Er erzählte auch von den Wärtern. Einer von ihnen sei ein Banker aus Moskau gewesen, der seinen Aufenthalt im Donbass als „Safari“ verstand und entsprechend seine sadistischen Gelüste auslebte. Zwei weitere Wärter seien zwischenzeitlich tot, doch er wisse, dass dieser Banker noch am Leben sei. Wo sich dieser allerdings aufhalte, wäre ihm nicht bekannt.

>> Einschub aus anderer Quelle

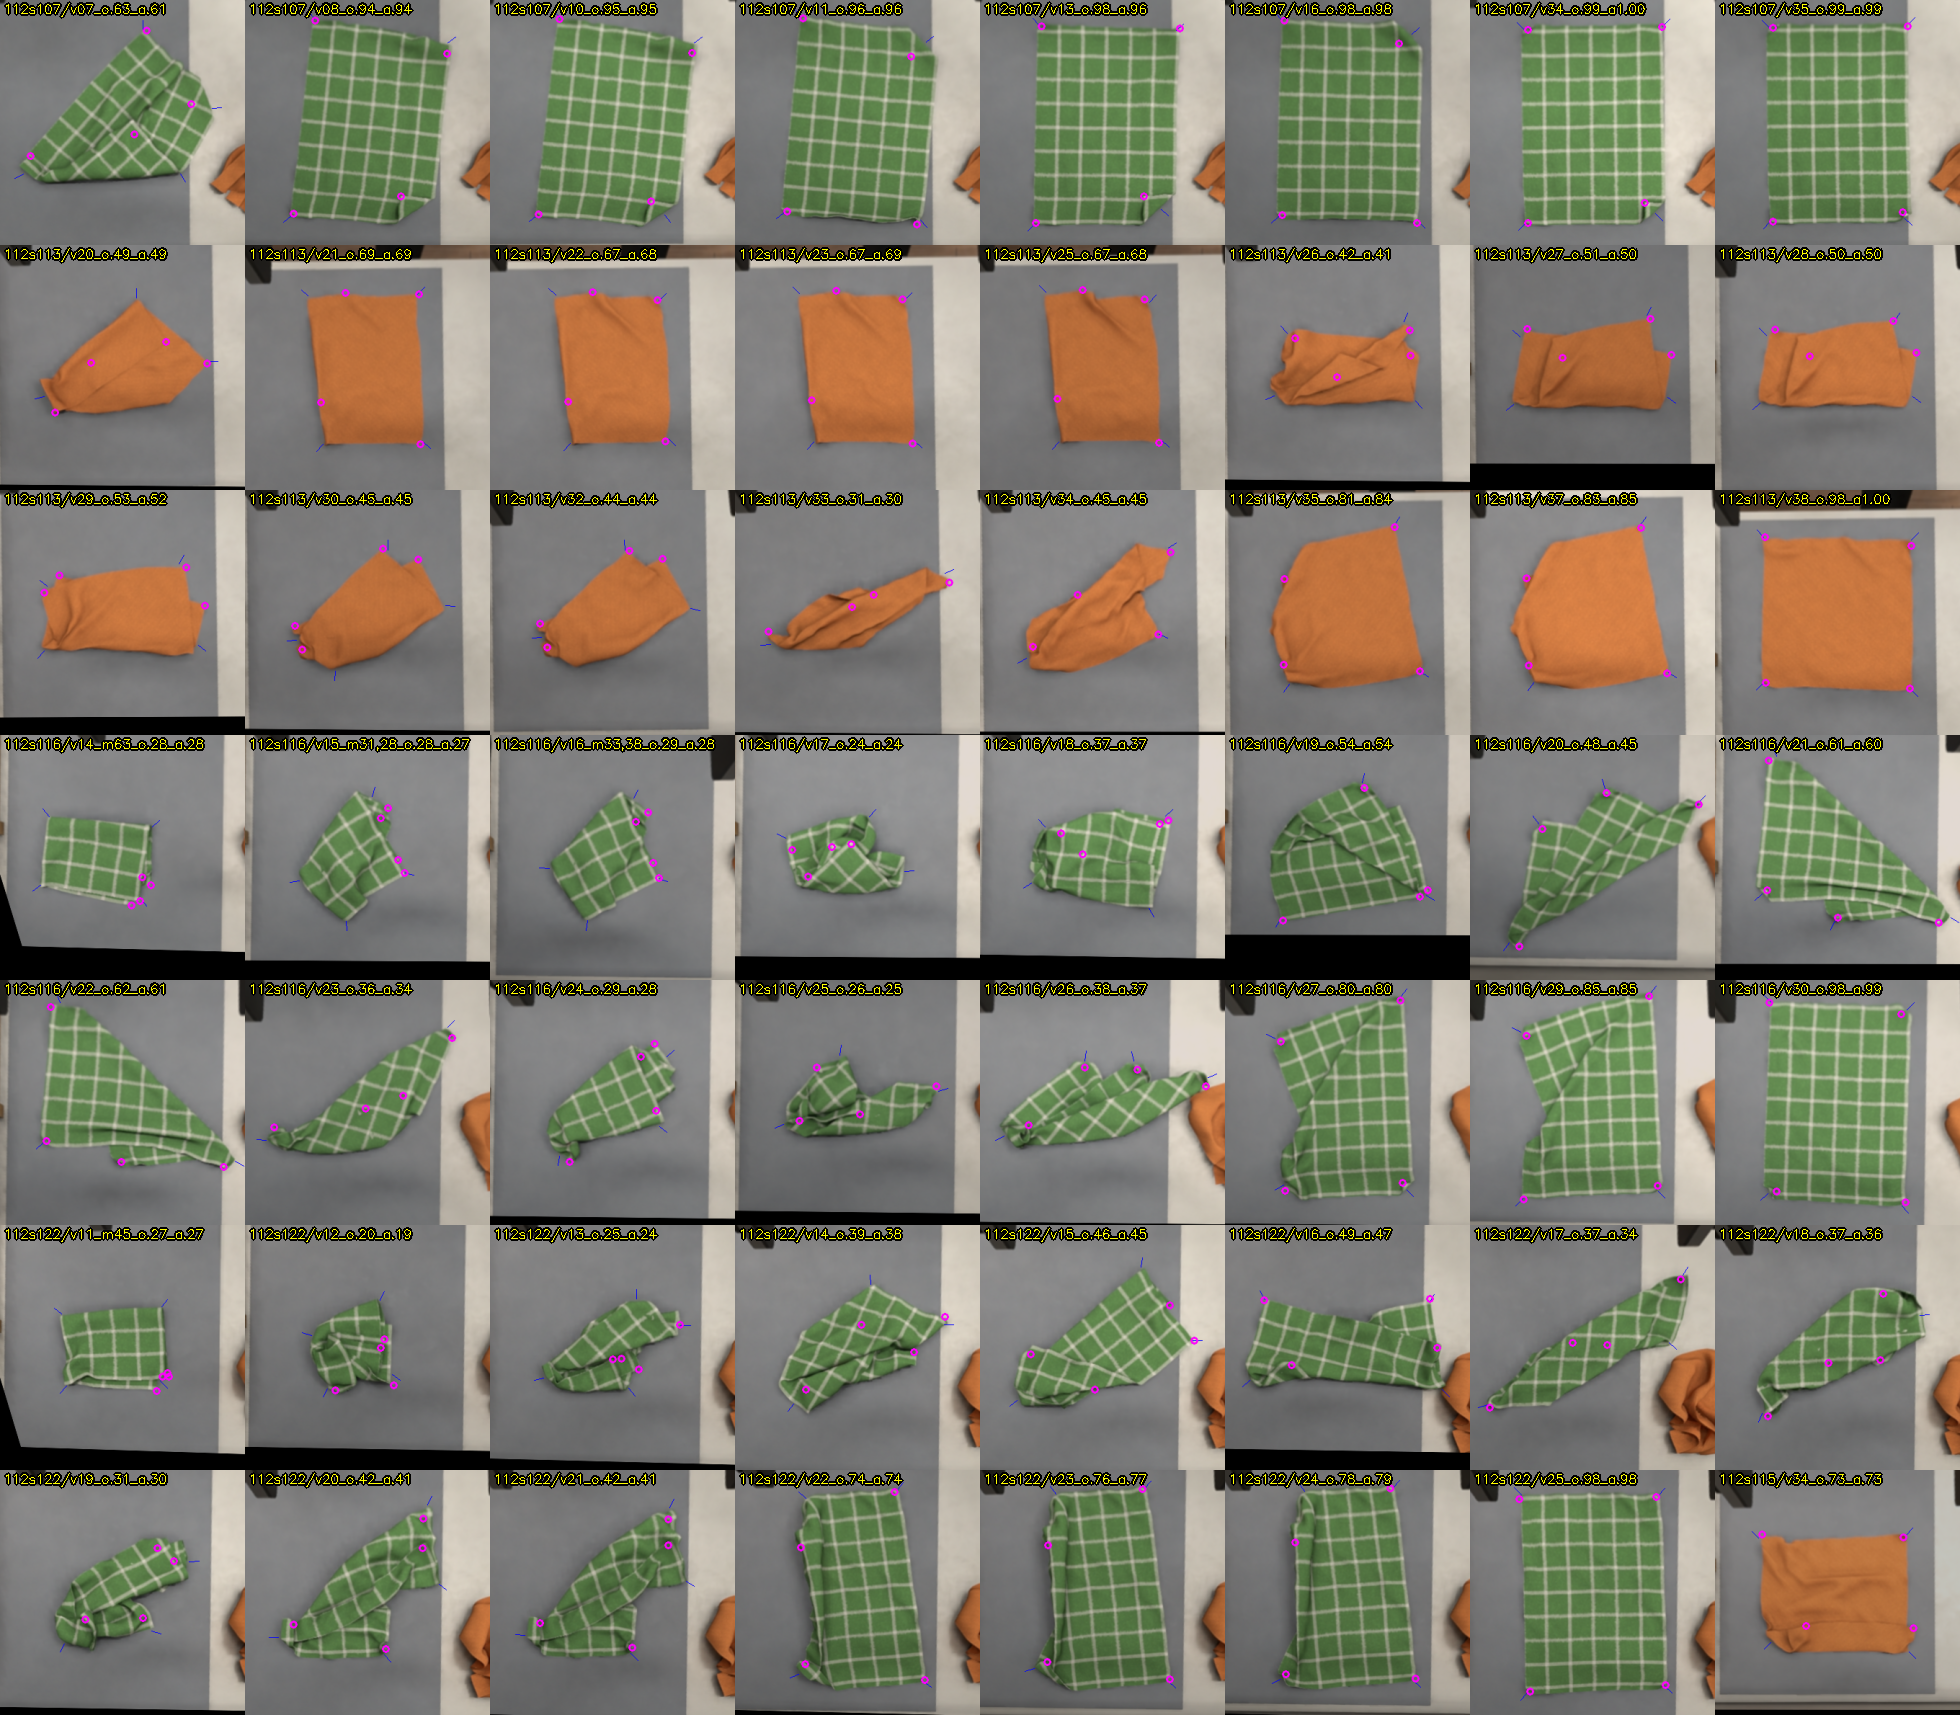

Ein anderes Thema unserer Gespräche war das immer noch umkämpfte Industriegebiet in Awdijiwka. Er fährt ab und zu hin, um den dort stationierten Soldaten Sachen zu bringen. Dabei muss er durch ein Tor – den Eingang in dieses Industriegebiet. Dieses wird regelmäßig scharf beschossen, weshalb Schutzkleidung nötig ist. Wenn man schnell genug durch kommt, ist die nächste Hürde, aus dem Auto zu springen und in einem Graben zur eigentlichen Stellung vorzudringen. Krieg eben, wie er meinte…

Ich wusste, dass er auch in Deutschland war und Austauschprogramme für die Kinder aus dem Kriegsgebiet mitorganisiert. Er meinte, dass es ihn ablenkt, weil er dabei Verantwortung tragen muss. In ruhigen Tagen kann er nämlich nicht schlafen, weil ihn all diese Ereignisse stark beschäftigen und verfolgen. Auf psychologische Hilfe angesprochen, meinte er, wer das denn dort vor Ort anbieten könne und was es bringe.

Es war zwar unser erstes Gespräch, doch für mich war es nichts wirklich Neues. Und trotzdem ist jedes einzelne Schicksal, jede individuelle Erfahrung dann wieder etwas anderes und eine Facette dieses unbegreiflichen Wahnsinns. Der Krieg geht ins vierte Jahr und ich lernte in dieser Zeit viele Menschen kennen, die vor Ort waren. Selbst habe ich nur die Folgen gesehen und viele Male zugehört, was die Leute aus dem Gebiet erzählten. Was Beschuss heißt, kenne ich auch, obwohl ich das nicht mit dem vergleichen will, was mir andere berichteten.

All diese Ausnahmemenschen, wie ich sie nennen will, verdienen einen riesigen Respekt, denn bei ihnen finde ich eine Hilfsbereitschaft und Menschlichkeit, wie ich sie anderswo stark vermisse. Und immer, wenn ich mit ihnen zu tun habe, will ich ihnen ebenfalls etwas Gutes tun, will helfen, sie unterstützen und das in meinem Rahmen mögliche tun. In diesem Fall, entweder Journalisten finden, die sich für solche Geschichten interessieren, oder vielleicht ein Stipendium, um die Geschichten dieser Ausnahmemenschen zu sammeln, zu übersetzen und in einem Buch zu veröffentlichen. Letzteres scheint mir sogar eine würdigere Alternative zu sein, als ein kurzes Aufblitzen eines Artikels in den Medien.